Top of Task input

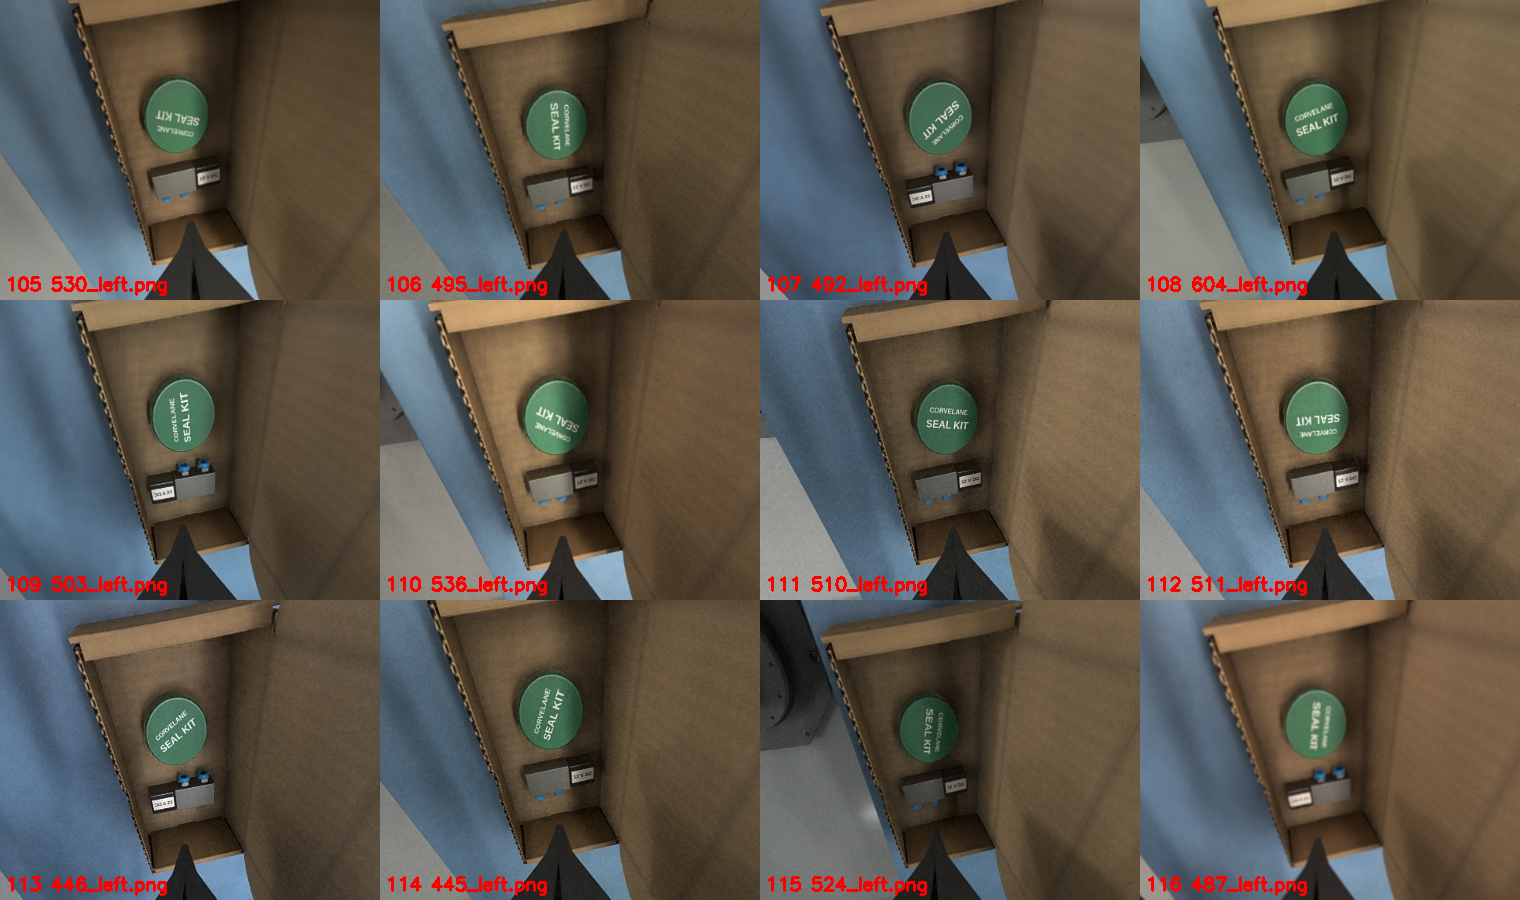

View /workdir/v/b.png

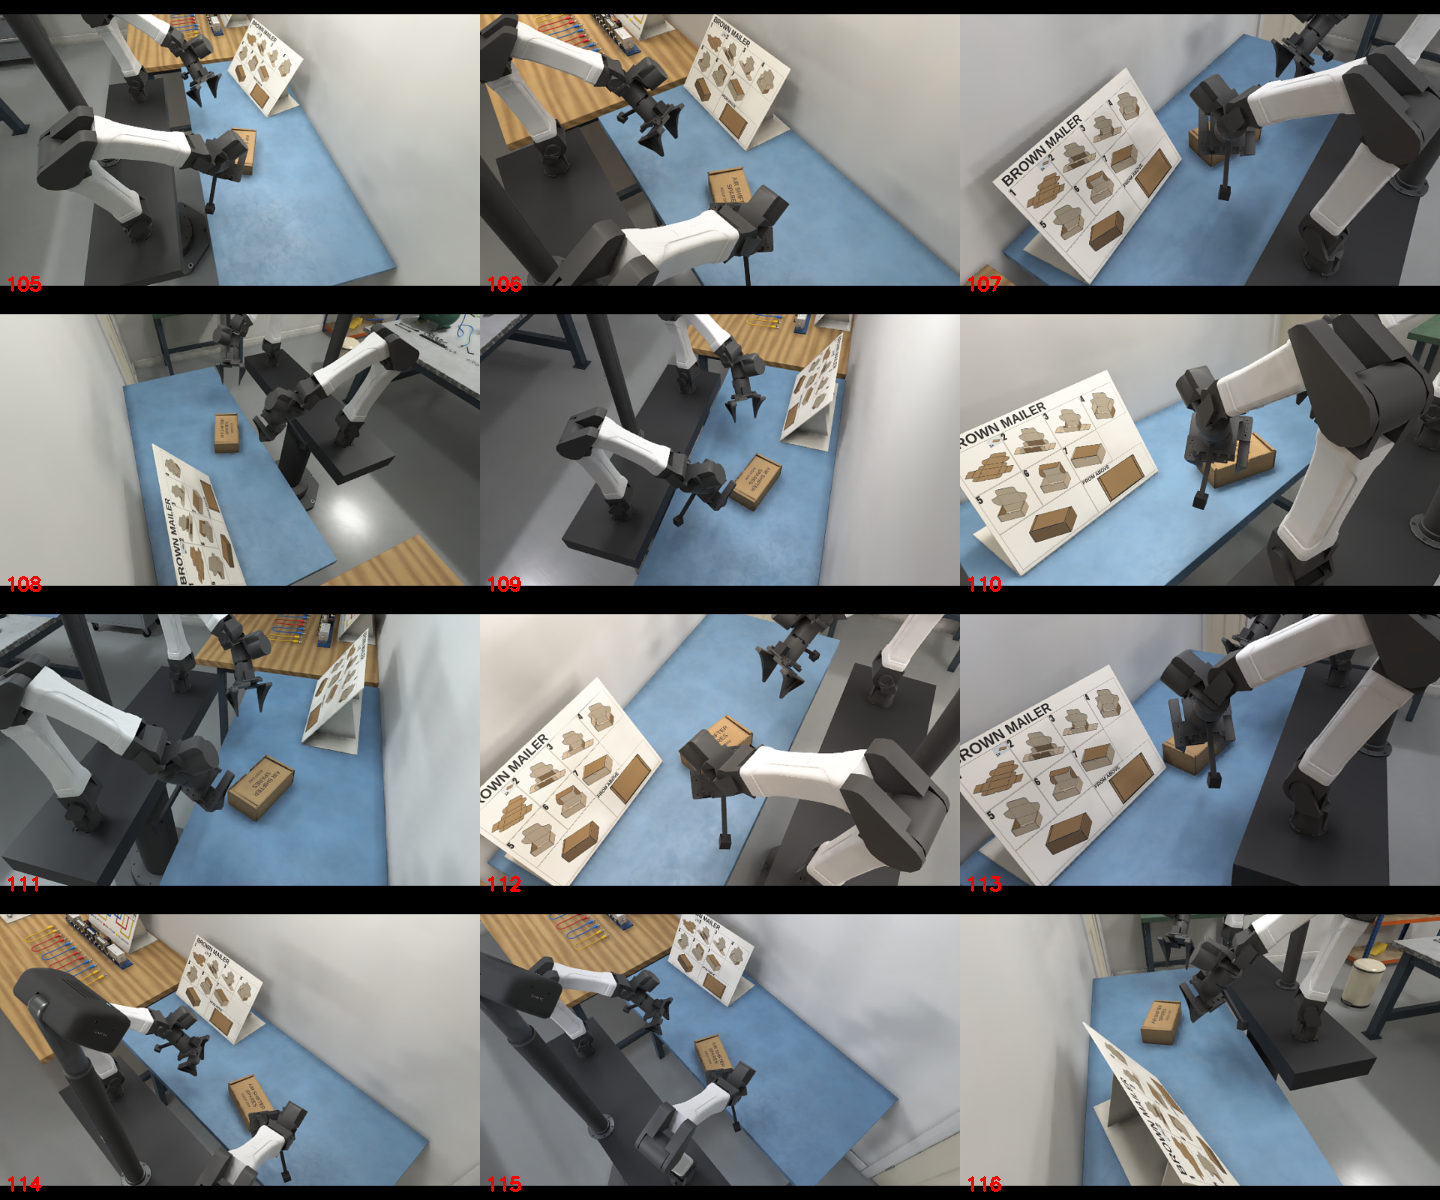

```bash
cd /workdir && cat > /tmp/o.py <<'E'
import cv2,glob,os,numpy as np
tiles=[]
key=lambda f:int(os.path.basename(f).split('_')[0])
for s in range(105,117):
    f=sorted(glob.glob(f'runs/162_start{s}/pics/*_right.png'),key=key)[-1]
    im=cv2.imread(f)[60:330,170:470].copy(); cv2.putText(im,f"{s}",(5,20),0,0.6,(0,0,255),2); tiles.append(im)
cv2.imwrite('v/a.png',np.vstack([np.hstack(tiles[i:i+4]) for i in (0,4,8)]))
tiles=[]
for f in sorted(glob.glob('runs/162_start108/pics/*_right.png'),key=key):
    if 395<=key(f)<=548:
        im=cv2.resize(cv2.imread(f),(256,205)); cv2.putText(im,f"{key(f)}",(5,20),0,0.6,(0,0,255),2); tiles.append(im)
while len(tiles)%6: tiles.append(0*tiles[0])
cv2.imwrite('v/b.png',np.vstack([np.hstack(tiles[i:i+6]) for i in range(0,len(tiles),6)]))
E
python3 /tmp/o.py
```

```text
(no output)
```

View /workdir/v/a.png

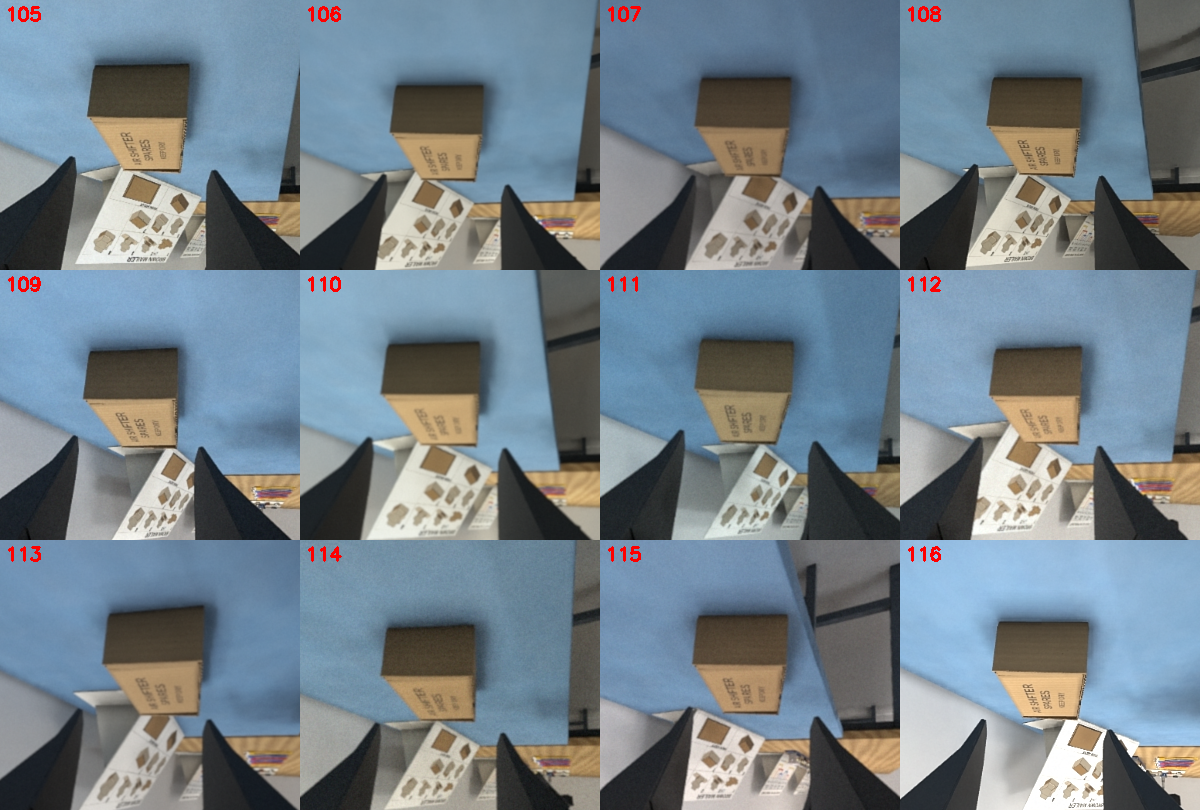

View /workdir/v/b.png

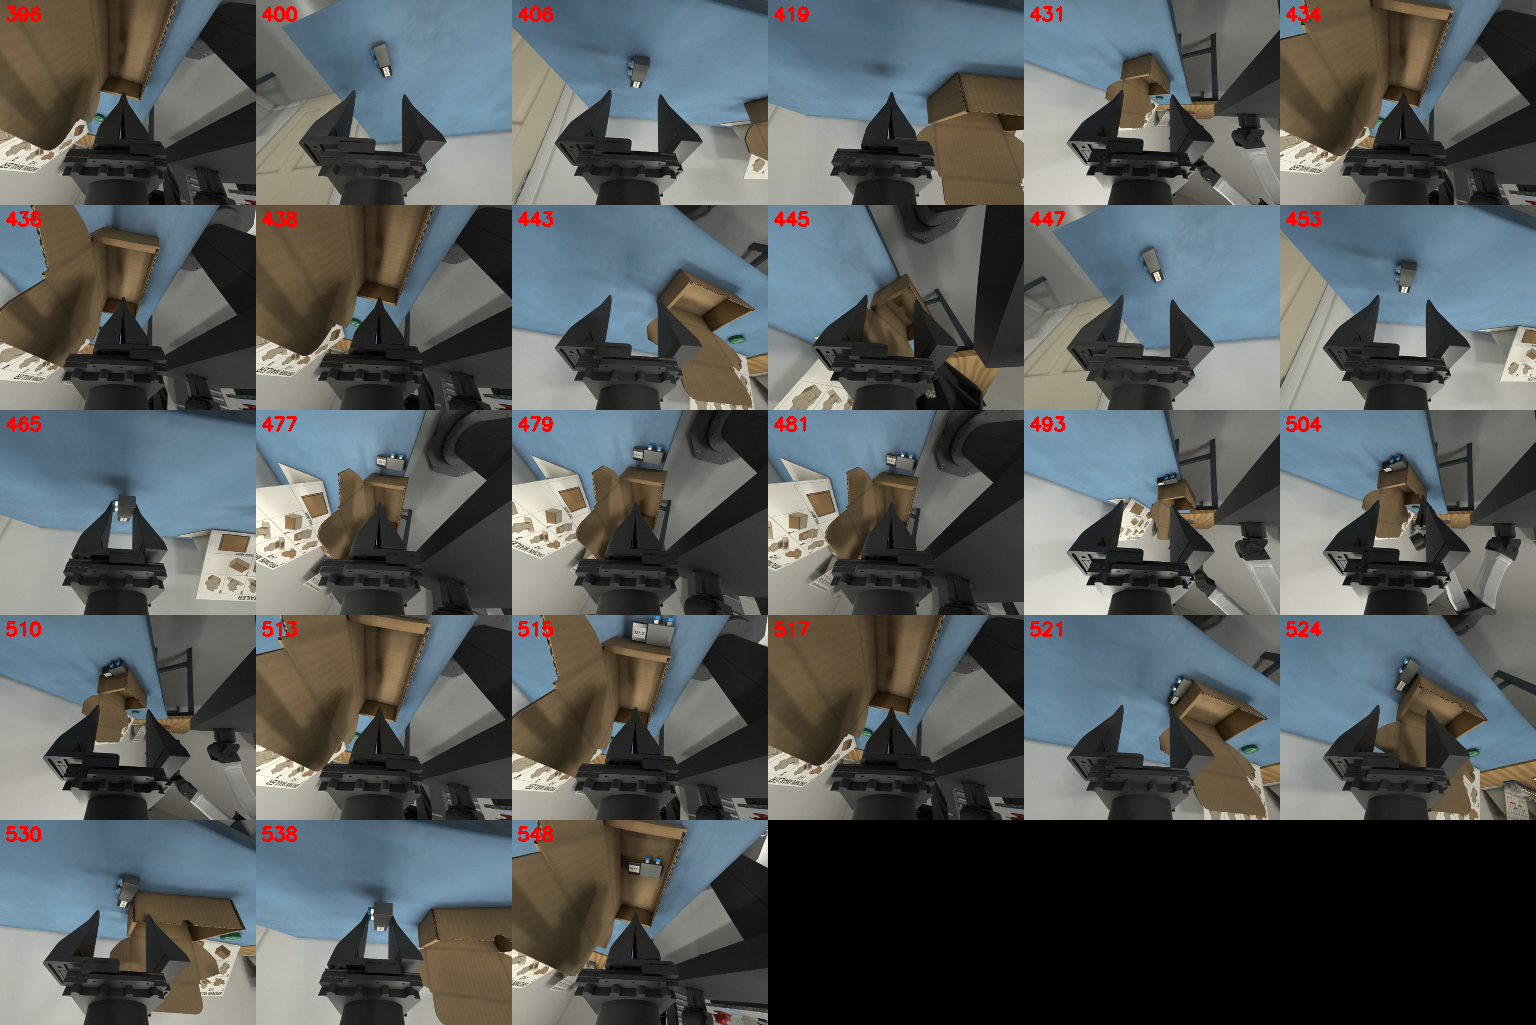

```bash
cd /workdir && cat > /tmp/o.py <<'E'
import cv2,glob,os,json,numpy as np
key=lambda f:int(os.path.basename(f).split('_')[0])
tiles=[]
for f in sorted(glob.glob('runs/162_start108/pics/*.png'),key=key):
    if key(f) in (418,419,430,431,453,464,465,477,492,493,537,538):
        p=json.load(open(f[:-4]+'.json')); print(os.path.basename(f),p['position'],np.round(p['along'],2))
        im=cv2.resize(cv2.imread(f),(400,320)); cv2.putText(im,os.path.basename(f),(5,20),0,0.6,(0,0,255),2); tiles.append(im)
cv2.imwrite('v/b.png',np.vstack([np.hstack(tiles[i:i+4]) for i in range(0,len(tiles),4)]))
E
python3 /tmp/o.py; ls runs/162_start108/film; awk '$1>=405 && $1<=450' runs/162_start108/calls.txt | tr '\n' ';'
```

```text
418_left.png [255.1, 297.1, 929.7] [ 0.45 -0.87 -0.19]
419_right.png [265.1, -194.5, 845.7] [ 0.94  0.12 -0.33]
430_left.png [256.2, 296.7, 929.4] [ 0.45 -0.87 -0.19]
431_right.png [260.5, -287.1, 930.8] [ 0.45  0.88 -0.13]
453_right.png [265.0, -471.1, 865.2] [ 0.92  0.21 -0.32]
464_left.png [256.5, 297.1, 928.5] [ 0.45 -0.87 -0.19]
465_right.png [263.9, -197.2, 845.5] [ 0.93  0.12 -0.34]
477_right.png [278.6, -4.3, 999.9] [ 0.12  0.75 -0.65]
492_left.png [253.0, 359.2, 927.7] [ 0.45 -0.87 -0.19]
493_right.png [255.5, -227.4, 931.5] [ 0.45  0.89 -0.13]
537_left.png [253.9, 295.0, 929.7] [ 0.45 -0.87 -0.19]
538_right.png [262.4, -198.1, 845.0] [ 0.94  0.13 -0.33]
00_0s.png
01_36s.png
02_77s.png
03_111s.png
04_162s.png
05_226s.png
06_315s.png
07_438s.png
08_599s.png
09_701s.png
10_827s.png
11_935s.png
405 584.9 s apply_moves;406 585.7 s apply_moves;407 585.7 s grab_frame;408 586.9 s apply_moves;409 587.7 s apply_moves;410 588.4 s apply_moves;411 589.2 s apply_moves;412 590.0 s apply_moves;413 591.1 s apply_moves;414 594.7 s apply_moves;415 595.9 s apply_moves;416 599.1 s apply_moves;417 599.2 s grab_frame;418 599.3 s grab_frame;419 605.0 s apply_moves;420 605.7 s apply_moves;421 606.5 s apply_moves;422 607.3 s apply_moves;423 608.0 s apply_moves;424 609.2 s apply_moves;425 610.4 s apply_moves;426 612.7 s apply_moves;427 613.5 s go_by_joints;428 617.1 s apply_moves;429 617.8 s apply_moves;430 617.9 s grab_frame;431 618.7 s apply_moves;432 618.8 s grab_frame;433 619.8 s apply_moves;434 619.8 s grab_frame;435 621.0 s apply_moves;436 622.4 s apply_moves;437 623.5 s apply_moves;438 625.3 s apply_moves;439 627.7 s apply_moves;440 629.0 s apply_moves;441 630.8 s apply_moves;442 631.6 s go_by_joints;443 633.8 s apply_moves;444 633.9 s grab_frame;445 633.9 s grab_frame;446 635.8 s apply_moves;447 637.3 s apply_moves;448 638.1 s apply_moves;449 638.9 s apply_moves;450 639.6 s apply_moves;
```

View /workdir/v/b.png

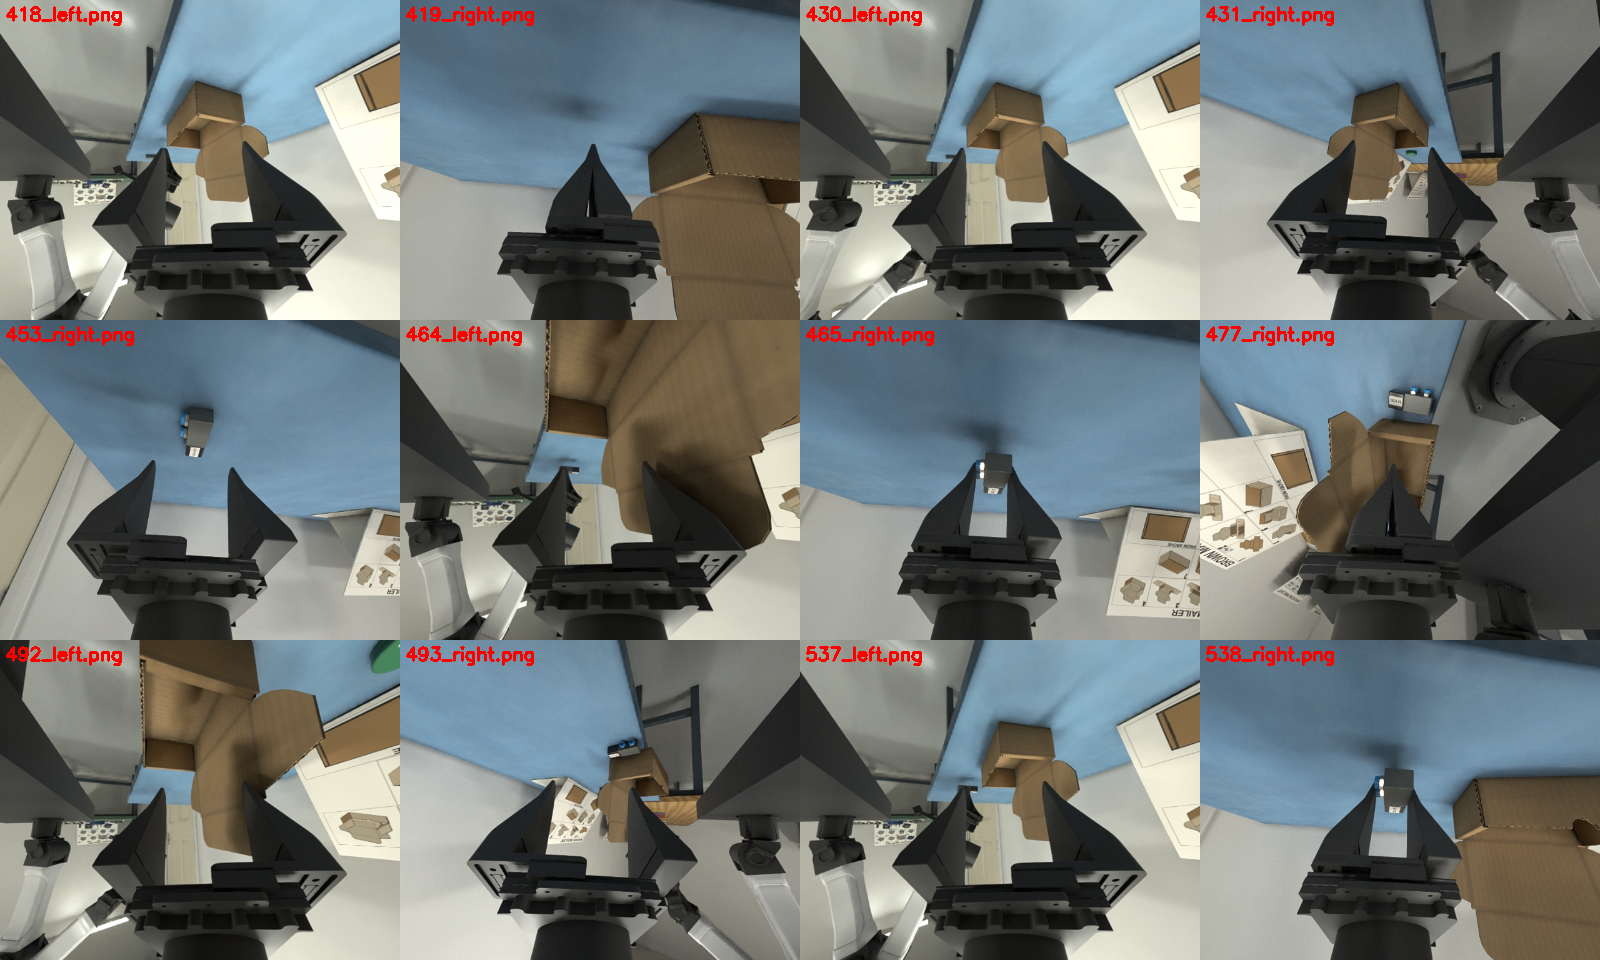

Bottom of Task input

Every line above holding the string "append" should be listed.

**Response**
    im=cv2.imread(f)[60:330,170:470].copy(); cv2.putText(im,f"{s}",(5,20),0,0.6,(0,0,255),2); tiles.append(im)
        im=cv2.resize(cv2.imread(f),(256,205)); cv2.putText(im,f"{key(f)}",(5,20),0,0.6,(0,0,255),2); tiles.append(im)
while len(tiles)%6: tiles.append(0*tiles[0])
        im=cv2.resize(cv2.imread(f),(400,320)); cv2.putText(im,os.path.basename(f),(5,20),0,0.6,(0,0,255),2); tiles.append(im)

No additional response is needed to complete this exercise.